Muitas histórias sobre autismo são dolorosas. Mas, felizmente, cada vez mais temos tido a oportunidade de conhecer situações vitoriosas de famílias que conseguem a adaptação e, com persistência e busca incessante de informações, vêem seus entes queridos se inserindo cada vez mais no convívio social.
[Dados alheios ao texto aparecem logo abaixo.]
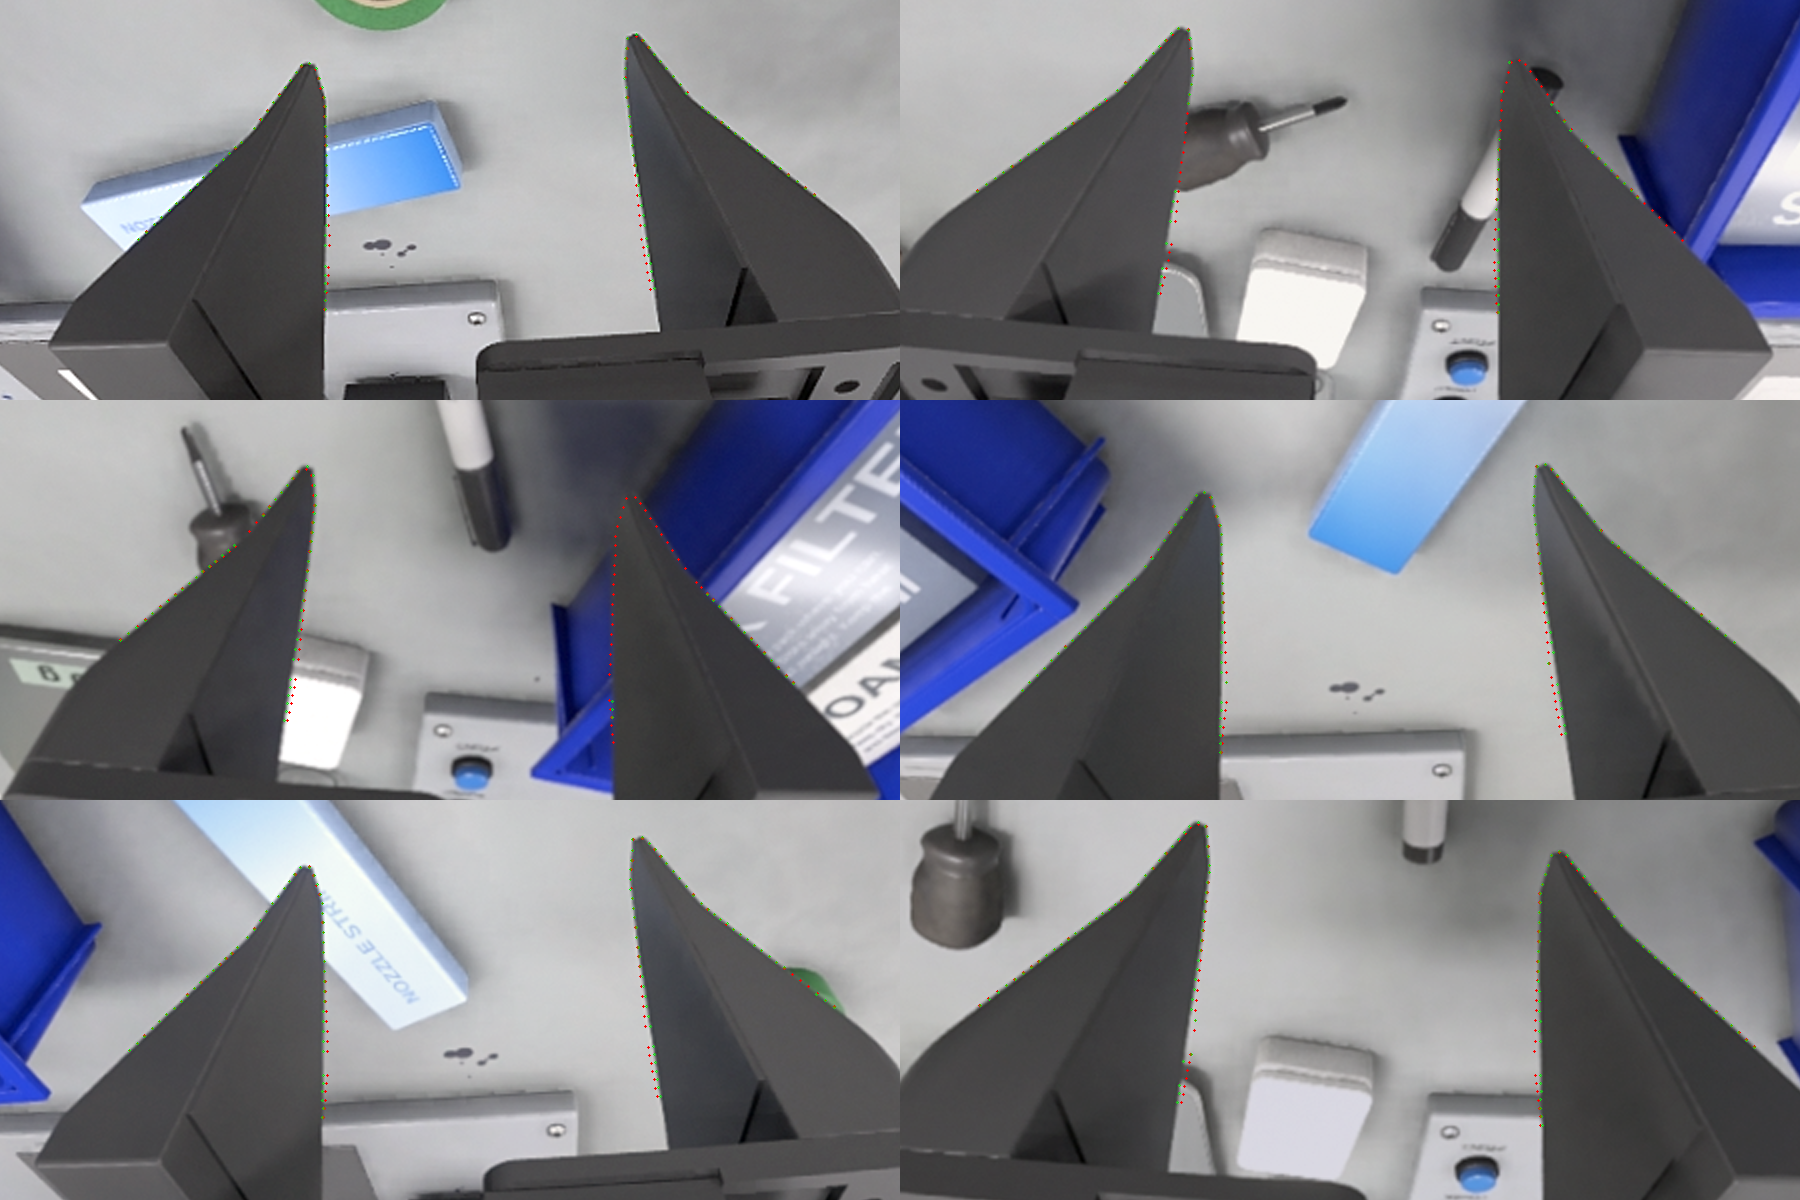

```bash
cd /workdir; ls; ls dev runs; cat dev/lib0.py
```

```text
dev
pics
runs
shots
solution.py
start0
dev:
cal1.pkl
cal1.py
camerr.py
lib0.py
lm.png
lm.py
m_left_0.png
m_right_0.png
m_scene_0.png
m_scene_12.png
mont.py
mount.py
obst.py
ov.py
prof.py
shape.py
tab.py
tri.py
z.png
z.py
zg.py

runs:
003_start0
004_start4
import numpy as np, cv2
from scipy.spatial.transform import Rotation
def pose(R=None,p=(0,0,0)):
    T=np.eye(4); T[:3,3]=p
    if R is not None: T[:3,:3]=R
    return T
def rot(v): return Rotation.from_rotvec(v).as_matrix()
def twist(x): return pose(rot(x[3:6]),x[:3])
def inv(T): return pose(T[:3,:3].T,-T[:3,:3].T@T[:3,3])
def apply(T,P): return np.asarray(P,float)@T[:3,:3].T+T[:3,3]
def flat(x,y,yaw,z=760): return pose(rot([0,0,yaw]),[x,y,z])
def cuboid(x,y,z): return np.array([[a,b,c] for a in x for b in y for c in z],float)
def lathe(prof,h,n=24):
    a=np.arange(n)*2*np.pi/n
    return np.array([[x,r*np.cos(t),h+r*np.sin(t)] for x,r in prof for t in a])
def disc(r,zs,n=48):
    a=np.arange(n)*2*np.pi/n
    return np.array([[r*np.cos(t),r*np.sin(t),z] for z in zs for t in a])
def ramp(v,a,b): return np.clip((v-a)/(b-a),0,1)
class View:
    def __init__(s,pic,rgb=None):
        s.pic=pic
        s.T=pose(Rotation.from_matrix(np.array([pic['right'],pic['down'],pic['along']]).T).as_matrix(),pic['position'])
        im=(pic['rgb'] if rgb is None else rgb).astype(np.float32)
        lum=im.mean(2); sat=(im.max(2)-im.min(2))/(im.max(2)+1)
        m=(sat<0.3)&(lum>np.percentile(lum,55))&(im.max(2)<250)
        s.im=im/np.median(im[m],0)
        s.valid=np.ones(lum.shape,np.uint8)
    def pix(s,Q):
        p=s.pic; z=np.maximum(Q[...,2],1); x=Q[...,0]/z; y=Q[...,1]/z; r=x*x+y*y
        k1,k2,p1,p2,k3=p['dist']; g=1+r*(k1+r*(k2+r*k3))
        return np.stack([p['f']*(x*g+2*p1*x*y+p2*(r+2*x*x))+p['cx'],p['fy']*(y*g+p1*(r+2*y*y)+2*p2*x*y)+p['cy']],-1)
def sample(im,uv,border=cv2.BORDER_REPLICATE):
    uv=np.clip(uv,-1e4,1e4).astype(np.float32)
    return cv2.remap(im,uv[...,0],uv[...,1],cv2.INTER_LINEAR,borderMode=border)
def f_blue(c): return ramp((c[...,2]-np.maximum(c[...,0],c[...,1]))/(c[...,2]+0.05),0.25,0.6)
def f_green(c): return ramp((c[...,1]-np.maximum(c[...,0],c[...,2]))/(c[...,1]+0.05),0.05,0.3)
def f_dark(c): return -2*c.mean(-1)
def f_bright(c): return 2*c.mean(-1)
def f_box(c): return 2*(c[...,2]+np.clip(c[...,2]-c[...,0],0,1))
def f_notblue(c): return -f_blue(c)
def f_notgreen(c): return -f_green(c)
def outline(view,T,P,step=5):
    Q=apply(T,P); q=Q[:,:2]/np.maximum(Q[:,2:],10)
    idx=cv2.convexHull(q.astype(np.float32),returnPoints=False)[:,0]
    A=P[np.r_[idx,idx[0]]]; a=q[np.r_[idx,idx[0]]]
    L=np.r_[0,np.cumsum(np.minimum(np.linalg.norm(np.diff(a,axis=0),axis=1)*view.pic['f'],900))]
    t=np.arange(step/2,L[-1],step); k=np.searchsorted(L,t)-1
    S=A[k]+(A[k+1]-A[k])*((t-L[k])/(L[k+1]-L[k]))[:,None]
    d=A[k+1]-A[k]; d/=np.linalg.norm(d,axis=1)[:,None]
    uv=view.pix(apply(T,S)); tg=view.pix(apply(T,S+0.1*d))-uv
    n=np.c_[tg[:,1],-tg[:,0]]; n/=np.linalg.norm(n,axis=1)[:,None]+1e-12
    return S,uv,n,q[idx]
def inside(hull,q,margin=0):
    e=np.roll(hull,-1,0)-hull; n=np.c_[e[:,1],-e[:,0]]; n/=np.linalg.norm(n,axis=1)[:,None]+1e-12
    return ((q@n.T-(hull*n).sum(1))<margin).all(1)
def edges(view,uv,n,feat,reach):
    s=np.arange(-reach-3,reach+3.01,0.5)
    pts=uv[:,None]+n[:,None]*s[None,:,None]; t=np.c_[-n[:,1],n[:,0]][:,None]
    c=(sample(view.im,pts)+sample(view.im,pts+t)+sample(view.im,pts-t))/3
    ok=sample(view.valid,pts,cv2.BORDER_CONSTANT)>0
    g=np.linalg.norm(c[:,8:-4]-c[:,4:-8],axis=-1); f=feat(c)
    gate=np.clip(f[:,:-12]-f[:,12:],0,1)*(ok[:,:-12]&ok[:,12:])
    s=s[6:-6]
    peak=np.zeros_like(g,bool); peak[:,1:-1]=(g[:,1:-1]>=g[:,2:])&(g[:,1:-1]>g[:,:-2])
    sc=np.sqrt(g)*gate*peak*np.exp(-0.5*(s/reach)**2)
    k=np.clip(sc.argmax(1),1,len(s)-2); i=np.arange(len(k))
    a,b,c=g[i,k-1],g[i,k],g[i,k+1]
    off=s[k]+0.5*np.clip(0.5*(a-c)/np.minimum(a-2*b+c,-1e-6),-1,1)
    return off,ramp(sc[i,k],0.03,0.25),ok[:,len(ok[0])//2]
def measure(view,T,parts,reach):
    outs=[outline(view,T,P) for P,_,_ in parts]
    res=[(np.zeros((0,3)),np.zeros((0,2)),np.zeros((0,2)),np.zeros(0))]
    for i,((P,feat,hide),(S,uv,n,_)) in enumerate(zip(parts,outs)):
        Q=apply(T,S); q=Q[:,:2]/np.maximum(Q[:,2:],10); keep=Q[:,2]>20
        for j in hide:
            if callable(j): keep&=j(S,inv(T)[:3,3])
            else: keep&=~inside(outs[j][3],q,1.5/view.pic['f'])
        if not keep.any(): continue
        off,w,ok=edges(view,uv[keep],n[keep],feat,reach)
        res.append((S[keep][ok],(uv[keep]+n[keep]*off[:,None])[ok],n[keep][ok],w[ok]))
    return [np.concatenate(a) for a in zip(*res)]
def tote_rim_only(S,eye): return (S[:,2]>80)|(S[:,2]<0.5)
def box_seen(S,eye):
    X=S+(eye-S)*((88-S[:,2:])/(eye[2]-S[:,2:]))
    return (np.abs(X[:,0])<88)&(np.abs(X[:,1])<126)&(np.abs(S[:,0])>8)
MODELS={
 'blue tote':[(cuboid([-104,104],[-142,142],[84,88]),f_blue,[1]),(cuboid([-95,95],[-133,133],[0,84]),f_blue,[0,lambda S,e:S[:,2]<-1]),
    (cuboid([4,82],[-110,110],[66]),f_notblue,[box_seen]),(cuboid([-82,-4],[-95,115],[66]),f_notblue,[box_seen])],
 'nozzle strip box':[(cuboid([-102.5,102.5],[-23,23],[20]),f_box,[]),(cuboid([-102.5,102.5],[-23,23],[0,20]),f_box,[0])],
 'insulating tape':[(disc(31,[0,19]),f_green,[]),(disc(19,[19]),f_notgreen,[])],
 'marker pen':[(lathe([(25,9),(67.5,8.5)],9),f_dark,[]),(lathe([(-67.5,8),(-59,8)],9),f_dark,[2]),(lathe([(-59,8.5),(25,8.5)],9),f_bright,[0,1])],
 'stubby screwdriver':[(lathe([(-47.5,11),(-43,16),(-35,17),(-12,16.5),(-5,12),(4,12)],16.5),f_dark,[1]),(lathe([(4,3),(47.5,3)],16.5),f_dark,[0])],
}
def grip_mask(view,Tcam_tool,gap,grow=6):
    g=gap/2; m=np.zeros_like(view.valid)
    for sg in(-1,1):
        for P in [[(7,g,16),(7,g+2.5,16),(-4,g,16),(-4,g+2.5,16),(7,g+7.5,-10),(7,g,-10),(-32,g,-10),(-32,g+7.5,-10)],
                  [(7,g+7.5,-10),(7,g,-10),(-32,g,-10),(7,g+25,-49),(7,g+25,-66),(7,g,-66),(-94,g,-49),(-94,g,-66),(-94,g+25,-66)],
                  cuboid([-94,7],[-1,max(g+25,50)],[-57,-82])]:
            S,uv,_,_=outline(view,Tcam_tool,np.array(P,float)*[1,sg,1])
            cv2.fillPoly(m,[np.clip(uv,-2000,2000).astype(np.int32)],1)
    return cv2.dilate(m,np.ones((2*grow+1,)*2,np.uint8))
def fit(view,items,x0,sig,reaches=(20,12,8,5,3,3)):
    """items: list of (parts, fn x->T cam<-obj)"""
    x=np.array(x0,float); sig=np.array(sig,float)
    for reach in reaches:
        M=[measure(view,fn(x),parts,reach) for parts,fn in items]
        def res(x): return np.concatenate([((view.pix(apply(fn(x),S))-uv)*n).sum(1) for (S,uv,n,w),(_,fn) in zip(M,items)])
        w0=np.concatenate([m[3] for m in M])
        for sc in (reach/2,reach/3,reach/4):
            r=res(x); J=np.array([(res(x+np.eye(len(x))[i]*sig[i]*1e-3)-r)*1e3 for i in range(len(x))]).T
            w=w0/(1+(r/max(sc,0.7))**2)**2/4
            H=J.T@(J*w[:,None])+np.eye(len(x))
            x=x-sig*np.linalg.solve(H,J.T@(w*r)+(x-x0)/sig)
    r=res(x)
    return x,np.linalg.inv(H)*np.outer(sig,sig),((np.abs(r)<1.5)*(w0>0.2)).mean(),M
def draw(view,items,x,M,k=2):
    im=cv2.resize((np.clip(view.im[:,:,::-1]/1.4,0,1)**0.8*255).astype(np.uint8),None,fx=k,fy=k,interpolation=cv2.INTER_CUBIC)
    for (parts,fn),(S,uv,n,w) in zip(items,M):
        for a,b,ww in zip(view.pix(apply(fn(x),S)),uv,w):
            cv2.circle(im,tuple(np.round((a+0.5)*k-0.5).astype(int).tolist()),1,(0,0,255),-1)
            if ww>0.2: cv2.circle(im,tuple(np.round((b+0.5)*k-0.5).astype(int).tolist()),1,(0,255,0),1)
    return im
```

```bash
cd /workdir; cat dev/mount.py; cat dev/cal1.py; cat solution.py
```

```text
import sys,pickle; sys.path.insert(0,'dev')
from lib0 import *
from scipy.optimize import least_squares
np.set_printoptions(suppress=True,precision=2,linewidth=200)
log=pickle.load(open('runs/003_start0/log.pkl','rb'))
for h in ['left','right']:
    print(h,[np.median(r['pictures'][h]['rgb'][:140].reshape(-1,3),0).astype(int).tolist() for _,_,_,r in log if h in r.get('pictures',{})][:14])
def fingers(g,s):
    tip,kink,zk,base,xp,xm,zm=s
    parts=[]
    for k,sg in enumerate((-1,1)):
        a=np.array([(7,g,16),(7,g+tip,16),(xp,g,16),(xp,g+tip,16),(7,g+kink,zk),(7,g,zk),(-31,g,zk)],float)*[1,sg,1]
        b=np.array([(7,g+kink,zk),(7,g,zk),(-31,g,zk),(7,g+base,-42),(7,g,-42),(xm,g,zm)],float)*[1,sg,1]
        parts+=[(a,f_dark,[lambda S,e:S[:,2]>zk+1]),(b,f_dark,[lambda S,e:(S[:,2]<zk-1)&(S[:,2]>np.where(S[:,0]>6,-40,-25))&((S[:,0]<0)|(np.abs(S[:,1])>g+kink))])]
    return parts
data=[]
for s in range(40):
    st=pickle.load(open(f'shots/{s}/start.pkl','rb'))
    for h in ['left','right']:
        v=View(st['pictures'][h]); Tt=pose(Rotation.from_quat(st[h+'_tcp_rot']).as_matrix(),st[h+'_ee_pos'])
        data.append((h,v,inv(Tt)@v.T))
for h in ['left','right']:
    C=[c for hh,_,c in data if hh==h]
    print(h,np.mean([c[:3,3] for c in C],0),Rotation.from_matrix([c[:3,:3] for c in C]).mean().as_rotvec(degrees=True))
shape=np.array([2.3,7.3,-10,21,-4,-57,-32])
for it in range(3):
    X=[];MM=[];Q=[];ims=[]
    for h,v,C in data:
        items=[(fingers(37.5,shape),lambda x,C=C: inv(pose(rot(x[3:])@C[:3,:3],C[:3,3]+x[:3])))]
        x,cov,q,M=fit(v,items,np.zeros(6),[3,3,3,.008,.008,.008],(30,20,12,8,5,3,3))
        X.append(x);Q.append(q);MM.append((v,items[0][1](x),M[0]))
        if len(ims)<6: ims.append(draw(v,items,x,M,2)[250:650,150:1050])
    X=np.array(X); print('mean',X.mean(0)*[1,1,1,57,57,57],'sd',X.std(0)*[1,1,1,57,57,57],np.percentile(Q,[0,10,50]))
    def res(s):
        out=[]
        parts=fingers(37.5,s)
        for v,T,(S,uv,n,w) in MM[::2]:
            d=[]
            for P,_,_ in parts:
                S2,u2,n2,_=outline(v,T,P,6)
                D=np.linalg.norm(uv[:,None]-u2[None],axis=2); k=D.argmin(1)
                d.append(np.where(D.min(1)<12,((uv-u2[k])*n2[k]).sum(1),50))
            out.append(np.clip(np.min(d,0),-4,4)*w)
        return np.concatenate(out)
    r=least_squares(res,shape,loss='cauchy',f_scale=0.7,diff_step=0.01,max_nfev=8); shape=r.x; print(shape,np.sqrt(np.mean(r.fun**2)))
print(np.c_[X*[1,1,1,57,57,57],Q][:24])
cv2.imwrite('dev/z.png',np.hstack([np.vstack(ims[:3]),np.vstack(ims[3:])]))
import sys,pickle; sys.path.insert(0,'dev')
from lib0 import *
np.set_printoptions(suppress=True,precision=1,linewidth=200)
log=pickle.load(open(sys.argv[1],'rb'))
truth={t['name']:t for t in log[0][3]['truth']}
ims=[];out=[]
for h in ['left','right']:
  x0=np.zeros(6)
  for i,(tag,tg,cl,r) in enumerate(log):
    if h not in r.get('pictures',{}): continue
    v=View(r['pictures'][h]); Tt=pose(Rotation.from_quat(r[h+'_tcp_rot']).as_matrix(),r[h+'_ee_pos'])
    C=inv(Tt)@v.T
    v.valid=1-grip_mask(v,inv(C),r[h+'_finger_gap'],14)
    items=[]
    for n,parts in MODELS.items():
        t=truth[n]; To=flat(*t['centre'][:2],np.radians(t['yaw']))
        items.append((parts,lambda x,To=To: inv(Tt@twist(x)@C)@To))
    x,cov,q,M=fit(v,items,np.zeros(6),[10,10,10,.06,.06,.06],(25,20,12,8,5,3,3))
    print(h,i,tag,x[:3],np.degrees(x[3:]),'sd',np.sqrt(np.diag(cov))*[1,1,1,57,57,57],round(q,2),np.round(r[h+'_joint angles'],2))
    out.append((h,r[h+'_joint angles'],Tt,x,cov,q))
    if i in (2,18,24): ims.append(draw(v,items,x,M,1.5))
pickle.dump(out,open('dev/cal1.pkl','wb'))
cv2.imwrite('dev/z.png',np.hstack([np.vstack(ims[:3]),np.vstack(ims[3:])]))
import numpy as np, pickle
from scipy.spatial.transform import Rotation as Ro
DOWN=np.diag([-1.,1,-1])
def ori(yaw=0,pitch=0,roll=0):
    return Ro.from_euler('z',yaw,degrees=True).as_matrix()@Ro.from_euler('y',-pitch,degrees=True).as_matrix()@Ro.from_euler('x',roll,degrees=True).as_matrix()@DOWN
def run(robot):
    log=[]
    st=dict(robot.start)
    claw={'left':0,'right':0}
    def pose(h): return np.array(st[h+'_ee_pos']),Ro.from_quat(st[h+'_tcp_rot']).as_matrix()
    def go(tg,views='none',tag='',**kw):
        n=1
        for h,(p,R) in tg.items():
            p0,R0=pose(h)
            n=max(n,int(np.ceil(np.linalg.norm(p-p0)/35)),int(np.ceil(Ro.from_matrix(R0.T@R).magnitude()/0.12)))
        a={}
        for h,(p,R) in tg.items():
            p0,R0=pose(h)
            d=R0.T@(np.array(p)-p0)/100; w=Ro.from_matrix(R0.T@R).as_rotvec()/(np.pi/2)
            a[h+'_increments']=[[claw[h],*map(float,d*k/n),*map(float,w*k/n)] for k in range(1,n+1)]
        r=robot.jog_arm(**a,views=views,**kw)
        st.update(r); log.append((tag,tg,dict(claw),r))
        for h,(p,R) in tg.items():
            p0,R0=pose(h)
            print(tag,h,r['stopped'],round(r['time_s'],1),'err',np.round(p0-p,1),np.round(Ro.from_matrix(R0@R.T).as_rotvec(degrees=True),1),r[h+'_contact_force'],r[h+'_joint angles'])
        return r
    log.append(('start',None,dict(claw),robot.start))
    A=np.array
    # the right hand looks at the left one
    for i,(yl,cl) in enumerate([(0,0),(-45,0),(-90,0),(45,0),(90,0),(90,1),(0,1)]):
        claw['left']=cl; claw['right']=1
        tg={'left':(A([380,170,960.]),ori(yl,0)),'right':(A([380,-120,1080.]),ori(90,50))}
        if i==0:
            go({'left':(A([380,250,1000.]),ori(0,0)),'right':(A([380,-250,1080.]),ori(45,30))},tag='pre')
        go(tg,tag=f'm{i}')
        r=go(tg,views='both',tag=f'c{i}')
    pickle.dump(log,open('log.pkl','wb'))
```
Esses enredos de superação costumam ter alguns aspectos em comum. São percepções importantes sobre a condição do autista e a forma de lidar com o quadro no dia a dia, que fazem toda a diferença. Vou lista-las, na expectativa de que possam ajudar outras famílias que vivam ou venham a viver o desafio de ter uma dessas pessoas especiais em seu convívio:

  • É fundamental entender desde o primeiro momento que, embora haja algumas características comuns aos autistas, o diagnóstico de autismo, por si, não impõe um limite à inteligência e às potencialidades do indivíduo;

  • É preciso ter a consciência de que, como todas as pessoas, esses indivíduos têm pensamentos e sentimentos tão complexos quanto os de todo mundo, sendo que a sua grande dificuldade está em expressar-se dentro dos códigos que são naturais e normais para a maioria das pessoas;

  • É essencial entender que o ambiente que é comum à maioria das pessoas pode ser hostil para o autista, porque a sua percepção sensorial é diferente, desordenada. Luz, odores, barulho, toque e outras sensações são captados pelo sistema nervoso desses indivíduos de uma forma amplificada, que lhes é extremamente incômoda. É preciso saber respeitar isso;

  • Justamente porque tem os sentidos super-estimulados e, ao mesmo tempo, uma dificuldade no processamento da linguagem, com vocabulário limitado, o principal problema do autista está na sua capacidade de interação e comunicação. Cabe aos cuidadores, à família e aos educadores aprenderem a lidar com essas características;

  • O autista é um pensador concreto. A linguagem figurada é difícil para ele. Mas, diante de uma comunicação direta, paciente, simples e objetiva, essa pessoa mostra-se capaz de interagir dentro do grupo social, com comportamentos e reações desejáveis e que não raro surpreendem com seu alto nível de percepção e inteligência.

Além do engajamento da família e da constante busca de informações, a criança autista precisa de um acompanhamento muldisciplinar, que, além de médicos, envolve psicólogos, fonoaudiólogos e outros terapeutas. Com a devida atenção e o devido apoio, esses indivíduos, no final das contas, acabam por revelar talentos e habilidades que surpreendem a todos. É uma questão de aprendermos a chegar até eles. Não o contrário.